Wednesday, August 22, 2007

“You don’t win friends with salad”

August 22

I just finished making the rounds of my work area, a salad plate in hand, fork poised, extolling the virtues of the terrific salad I'm eating. It is, it's terrific.
Remember Lee Jones, the canny marketing guru of Chef's Garden whose marketing materials made me wonder what cagey Paul Liebrandt is up to?
Well, after a brief phone conversation he said he'd send me some corn, which he did, along with about eight pounds of heirloom tomatoes, some tiny tiny root vegetables, multicolored cauliflower, a mixed array of tiny eggplant, a mixture of different types of basil, another package of mixed herbs, tiny corn and pea shoots, a little box of cucamelons (which are cucumbers that resemble very small watermelons, the size of a little chocolate Easter egg), and, I mean, a huge sack, a sack of mixed "Asian" greens.
Take the greens and herbs and shoots, sprinkle with one of the five varieties of pretentious rock salt given to me by Stein Eriksen Lodge (SEL, get it?) executive chef Zane Holmquist and drizzle with some Australian lemon-scented olive oil, and you can just leave the peppermill on the shelf.
The massive shipment was sent to me yesterday and I pleaded with my colleagues to help me eat it.
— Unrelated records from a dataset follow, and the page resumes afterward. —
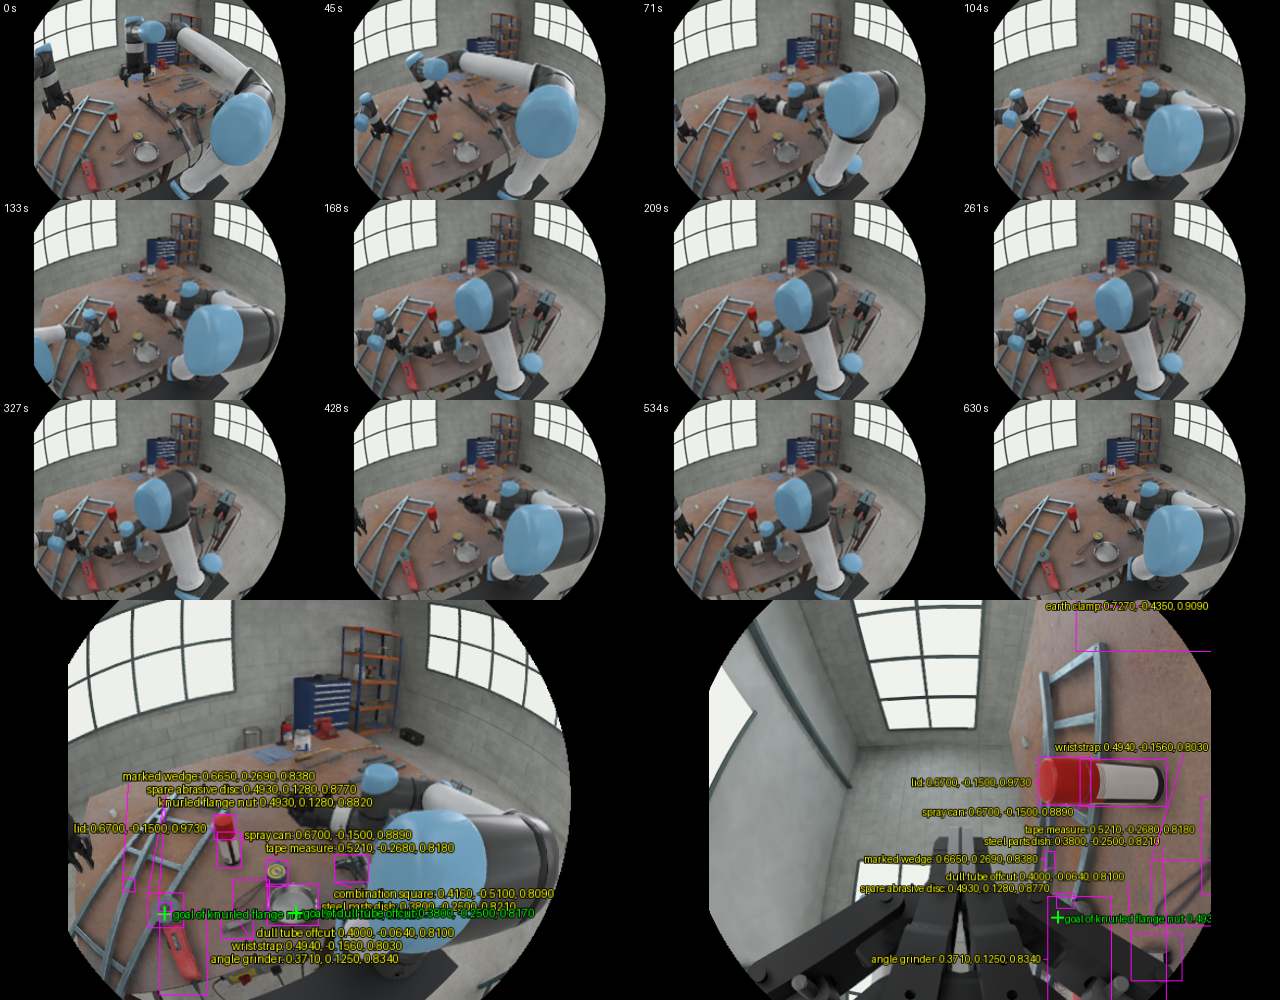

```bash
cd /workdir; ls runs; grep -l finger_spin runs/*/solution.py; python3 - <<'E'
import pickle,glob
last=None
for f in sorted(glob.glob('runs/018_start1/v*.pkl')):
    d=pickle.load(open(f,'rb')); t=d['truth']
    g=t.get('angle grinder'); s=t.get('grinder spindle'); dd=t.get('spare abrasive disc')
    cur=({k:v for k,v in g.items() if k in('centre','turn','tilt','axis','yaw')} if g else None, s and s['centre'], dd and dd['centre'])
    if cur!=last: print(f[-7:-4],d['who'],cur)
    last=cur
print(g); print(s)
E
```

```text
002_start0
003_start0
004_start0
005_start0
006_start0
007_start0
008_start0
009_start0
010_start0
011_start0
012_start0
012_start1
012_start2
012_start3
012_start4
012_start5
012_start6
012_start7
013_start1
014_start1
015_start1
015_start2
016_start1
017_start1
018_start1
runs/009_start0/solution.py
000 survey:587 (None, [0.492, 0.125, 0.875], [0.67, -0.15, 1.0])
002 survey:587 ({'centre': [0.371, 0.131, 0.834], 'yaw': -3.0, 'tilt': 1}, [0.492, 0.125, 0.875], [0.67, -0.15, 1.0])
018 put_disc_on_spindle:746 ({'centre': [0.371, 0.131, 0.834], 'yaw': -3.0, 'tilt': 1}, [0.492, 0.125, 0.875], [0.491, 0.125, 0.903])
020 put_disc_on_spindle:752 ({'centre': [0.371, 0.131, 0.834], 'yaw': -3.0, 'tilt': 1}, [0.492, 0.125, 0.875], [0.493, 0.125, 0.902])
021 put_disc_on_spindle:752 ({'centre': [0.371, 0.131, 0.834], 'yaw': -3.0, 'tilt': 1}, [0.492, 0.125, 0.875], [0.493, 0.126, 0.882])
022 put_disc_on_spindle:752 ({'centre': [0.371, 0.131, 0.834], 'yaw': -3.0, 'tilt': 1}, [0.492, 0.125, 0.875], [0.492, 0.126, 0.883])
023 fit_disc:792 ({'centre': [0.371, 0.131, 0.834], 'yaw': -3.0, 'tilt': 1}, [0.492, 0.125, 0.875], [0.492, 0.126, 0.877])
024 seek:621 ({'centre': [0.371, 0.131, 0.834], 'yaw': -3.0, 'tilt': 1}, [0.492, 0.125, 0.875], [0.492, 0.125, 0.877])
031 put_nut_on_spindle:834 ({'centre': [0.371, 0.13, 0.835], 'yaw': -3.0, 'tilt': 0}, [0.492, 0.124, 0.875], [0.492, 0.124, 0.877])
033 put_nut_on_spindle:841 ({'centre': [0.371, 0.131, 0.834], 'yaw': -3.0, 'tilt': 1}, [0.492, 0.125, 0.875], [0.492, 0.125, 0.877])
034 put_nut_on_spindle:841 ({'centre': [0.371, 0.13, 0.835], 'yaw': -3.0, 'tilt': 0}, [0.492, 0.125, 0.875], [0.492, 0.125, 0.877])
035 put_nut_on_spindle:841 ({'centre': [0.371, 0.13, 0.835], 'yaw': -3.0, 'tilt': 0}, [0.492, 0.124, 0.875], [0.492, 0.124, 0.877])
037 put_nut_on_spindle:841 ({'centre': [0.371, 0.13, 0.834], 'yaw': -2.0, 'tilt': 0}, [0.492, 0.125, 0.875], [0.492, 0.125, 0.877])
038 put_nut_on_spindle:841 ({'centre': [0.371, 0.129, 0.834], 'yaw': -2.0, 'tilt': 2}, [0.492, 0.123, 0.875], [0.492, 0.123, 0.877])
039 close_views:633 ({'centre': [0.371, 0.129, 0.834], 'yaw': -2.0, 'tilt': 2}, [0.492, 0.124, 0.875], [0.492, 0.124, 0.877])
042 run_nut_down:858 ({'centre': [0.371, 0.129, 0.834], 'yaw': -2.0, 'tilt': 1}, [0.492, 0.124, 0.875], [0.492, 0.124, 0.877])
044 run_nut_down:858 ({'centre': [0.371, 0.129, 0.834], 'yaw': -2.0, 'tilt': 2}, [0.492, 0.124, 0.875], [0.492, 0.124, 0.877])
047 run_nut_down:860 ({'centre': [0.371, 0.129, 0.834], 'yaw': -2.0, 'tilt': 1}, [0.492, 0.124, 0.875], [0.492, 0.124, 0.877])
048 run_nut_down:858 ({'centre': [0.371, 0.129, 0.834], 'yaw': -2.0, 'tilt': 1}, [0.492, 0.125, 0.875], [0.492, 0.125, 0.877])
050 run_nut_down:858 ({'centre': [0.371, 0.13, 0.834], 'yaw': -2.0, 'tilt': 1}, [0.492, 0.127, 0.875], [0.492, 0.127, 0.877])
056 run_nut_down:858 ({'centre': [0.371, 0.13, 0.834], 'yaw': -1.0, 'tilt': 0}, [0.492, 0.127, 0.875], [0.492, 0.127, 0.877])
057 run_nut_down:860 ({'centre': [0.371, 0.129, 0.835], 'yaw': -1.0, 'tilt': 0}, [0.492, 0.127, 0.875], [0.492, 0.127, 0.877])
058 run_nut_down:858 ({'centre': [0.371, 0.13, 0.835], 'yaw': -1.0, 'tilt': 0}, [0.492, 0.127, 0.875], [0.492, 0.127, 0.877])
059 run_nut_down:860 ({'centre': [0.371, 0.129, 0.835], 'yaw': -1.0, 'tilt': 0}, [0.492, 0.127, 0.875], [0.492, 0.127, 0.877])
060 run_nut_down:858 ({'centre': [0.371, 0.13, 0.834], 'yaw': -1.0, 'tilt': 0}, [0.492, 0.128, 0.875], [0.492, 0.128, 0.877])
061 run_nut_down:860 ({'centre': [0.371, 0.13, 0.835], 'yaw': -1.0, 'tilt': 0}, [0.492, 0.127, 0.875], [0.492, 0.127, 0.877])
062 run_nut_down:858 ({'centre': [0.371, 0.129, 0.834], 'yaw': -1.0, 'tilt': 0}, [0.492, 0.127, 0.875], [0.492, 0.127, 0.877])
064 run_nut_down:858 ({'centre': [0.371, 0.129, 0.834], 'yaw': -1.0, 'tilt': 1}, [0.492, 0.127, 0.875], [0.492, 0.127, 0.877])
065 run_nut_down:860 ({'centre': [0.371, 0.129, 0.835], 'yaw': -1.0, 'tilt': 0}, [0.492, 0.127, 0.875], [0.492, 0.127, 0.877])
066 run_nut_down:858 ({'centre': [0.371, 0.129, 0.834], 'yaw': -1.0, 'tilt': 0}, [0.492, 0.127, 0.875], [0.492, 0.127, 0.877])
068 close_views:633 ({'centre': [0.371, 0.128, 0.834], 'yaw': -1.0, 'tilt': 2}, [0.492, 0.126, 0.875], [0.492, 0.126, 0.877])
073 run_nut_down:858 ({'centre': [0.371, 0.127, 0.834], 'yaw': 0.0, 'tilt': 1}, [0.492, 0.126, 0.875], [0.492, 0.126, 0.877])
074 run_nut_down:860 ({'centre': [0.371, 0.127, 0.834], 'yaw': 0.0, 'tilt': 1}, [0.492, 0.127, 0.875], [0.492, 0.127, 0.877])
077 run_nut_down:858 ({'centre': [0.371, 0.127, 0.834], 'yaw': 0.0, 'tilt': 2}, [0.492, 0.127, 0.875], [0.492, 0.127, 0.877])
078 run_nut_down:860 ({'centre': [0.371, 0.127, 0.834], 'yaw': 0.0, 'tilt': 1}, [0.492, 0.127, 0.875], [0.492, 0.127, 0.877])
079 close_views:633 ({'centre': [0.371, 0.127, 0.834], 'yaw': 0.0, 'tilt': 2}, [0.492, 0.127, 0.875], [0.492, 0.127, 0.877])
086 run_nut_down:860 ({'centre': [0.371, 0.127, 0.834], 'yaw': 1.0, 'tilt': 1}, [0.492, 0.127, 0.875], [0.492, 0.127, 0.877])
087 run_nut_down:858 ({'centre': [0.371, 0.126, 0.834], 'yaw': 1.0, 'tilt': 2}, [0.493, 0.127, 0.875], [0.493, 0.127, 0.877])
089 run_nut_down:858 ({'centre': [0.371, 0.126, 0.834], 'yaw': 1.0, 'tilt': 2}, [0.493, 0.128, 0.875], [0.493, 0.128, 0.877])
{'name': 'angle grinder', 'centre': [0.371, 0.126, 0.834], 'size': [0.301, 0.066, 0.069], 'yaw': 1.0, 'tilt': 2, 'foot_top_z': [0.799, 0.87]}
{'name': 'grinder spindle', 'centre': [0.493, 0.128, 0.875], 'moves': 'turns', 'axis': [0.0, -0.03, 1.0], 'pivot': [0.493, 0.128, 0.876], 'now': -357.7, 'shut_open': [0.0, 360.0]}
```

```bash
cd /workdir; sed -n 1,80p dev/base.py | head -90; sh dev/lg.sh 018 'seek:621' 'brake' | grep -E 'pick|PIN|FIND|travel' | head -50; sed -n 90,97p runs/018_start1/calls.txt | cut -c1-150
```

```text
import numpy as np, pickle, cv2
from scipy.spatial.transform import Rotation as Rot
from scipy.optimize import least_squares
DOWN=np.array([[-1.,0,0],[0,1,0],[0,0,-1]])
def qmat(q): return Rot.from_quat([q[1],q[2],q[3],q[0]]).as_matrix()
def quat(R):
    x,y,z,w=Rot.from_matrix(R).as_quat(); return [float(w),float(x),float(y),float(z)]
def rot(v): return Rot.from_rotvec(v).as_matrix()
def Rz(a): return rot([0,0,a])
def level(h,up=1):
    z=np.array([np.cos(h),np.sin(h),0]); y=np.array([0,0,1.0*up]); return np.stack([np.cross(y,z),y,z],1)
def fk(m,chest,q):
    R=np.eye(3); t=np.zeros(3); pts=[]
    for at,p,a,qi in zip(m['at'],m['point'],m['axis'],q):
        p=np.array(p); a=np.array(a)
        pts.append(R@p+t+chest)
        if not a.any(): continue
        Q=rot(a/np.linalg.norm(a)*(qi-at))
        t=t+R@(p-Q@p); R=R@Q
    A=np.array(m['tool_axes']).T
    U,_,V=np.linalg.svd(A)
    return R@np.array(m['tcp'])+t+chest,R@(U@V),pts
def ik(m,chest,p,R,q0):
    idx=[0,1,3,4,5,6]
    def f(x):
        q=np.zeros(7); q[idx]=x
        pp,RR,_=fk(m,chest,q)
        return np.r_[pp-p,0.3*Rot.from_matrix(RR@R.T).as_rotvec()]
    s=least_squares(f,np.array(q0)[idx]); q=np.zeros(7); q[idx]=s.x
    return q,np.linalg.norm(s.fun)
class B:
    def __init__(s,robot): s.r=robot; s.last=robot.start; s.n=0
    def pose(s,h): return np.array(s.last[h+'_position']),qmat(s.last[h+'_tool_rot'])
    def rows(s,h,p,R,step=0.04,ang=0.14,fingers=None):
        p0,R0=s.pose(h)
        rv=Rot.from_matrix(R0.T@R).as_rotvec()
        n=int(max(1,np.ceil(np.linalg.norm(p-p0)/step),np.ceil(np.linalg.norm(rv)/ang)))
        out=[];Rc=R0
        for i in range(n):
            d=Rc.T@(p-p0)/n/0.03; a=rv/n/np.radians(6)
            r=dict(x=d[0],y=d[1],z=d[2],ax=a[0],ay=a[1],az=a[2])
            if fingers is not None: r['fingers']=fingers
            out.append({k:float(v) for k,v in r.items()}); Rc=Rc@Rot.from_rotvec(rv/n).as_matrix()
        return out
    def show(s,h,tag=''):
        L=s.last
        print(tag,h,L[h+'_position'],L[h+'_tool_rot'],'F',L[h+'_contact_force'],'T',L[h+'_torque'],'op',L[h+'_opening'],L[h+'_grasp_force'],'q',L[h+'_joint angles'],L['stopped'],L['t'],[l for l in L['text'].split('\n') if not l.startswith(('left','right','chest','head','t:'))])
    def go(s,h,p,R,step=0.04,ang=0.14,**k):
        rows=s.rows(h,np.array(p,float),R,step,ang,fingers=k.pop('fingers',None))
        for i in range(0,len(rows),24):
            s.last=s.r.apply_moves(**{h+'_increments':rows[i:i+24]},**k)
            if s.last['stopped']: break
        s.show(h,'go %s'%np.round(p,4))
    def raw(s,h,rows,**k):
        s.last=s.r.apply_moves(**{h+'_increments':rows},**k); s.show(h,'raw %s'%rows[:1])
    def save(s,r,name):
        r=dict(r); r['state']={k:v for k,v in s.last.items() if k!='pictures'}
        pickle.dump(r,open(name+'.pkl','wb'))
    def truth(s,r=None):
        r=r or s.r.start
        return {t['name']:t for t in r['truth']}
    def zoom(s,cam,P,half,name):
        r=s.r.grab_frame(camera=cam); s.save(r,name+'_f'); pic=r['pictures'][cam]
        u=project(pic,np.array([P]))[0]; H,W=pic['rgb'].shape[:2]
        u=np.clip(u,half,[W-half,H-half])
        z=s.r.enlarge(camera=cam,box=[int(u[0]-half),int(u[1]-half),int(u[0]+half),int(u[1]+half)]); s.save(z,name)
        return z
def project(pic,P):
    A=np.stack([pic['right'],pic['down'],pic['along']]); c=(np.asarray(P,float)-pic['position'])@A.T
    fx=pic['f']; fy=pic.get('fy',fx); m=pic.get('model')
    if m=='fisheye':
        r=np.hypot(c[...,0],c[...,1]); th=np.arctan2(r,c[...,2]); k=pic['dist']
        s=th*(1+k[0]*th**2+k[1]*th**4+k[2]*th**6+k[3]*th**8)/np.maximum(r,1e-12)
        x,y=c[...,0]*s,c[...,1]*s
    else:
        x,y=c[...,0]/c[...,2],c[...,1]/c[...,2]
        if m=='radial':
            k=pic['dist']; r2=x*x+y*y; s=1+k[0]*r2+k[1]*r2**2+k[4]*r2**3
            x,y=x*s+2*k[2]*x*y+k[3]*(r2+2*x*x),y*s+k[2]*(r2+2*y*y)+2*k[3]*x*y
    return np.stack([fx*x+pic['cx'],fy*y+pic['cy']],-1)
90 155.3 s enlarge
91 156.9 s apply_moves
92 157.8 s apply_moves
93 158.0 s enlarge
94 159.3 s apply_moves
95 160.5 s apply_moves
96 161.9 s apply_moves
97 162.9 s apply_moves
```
They snatched up the corn pretty quickly, and with steady, relentless effort I was able to hand off the tomatoes (alas, raw tomatoes are the one ingredient that I haven't acquired a taste for), and they nibbled at the rest of it. I was munching on the root vegetables and snacking on herbs all day long, but there was still a lot left over, and I'm leaving for Charlotte tomorrow.
I thought of taking it to Grub Street editor Josh Ozersky's birthday party last night. He dubbed it Meatopia and declared it BYOV (V for vegetables). He was joking about the vegetables because of course he didn't have any interest in anyone eating them at his party (although in fact french fries were served with the hamburgers). I thought bringing the vegetables would be good for a laugh, but I decided it required too much effort.
It was kind of a miserable night for an outdoor party — it was at Water Taxi Beach, on the left bank of the East River. It had finally stopped raining, mostly, but the air was chilly and dank. Still, it was my favorite weather for viewing the Manhattan skyline. The tops of the Midtown skyscrapers were disappearing in fog, giving the island the ominous air of a Tim Burtonesque Gotham City.
And it was a good party, with a congenial crowd, surprisingly few of whom I knew, as well as veal tartare, barbecued suckling pig, salt and pepper Texas Game Hen, open pit-cooked kid goat and whole spit-roasted baby lamb. I met Josh's colleague, Daniel Maurer, who seemed earnest, but not overly so, and nice. I caught up with chef Chris Cheung (we talked about the rash of health scares related to Chinese exports and their possible effect on consumption of Chinese food) Pavia Rosatti of The Daily Candy (the topics were, of all things, Chuck Mangione and vegetarianism) and others. I met baseball writer Jonathan Leshanski, who was there as a friend of the Meatopia contest winner Tania Zamorsky (she rewrites classics for not-so-clever children). We talked about mankind's role in the cosmos. I’m serious; we did. Maybe it was the gloomy weather.
So I'm back in the office today with my vegetables. My boss, Pam Parseghian, is taking the heirloom cauliflower. I convinced my colleague and a capella singer extraordinaire Mark Brandau to have a salad because he overheard me uttering a profanity about it (he said something about Jesus weeping when he heard me talk like that). And I've been shoveling the stuff away, because it really is delicious. I'm telling you. But I’m leaving town tomorrow and I still have Karl and Margaret's zucchini to deal with.
My colleague Lorraine Roman said I should give a shout when I get chocolate.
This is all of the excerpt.